New research from the Institute of Psychiatry, Psychology & Neuroscience (IoPPN) at King’s College London has found that both diet and exercise can influence the risk of cognitive decline (CD) and dementia by potentially influencing hippocampal neurogenesis – the process by which the brain produces its new cells – long before their onset.

The study, published in Alzheimer’s & Dementia, the Journal of the Alzheimer’s Association, suggests that altered neurogenesis in the brain could potentially represent an early biomarker for both CD and dementia.

The investigation studied how the blood of participants with and without CD, and dementia, could influence hippocampal neurogenesis in laboratory settings and whether diet and exercise were important factors. Specifically, blood samples of 418 French adults over the age of 65 were collected 12-years prior to CD and dementia diagnosis and tested on human hippocampal stems cells. Additionally, information on each participant’s sociodemographic, lifestyle, and clinical data were collected, and incidence cognition status and dementia were measured every 2-to-3 years, over a 12-year period.
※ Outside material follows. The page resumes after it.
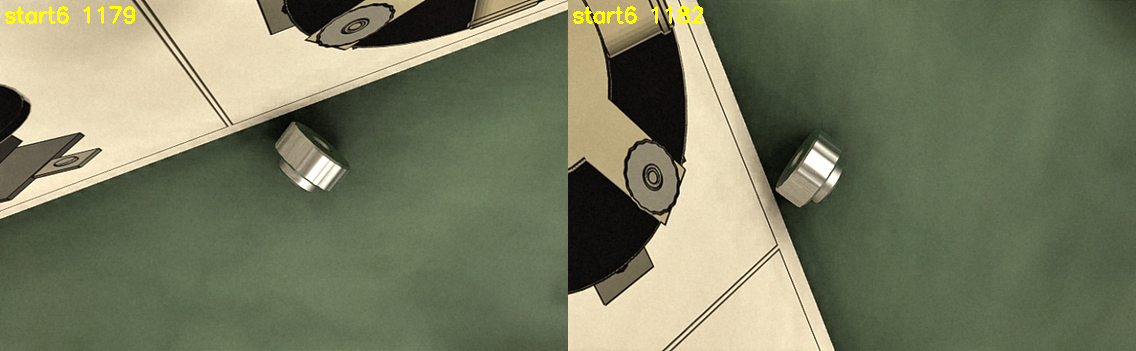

Over the course of the study, the researchers established that 12 years prior to diagnosis, both CD and Alzheimer’s were associated with levels of neural stem cell death. The team also found that exercise, nutrition, vitamin D levels, carotenoid and lipid levels are all associated with the rate at which cells die off. Furthermore, physical activity and nutrition were key factors that then also determined CD status. Specifically, researchers found that reduced physical activity and increased malnutrition both increased cell death which in turn increased the risk for future CD.

While previous studies have established that diet and exercise have some protective effects against CD and dementia, these roles have been poorly understood at the neurobiological level. To date, studies on animals have shown how diet and exercise can directly influence hippocampal neurogenesis, potentially explaining how exercise and diet may biologically exert their effects, but this study sheds further light on this in the context of a human model.

Doctor Sandrine Thuret, the study’s lead investigator from King’s IoPPN said: “Our study has demonstrated not only that there are individual markers of hippocampal neurogenesis associated with CD and dementia 12 years later, but also that there is some degree of specificity with respect to diagnoses of dementia subtypes. Specifically, if an individual displays an increase in their levels of cell death during differentiation (when neural stem cells are becoming neurons), we can look at this as a potential warning sign of CD.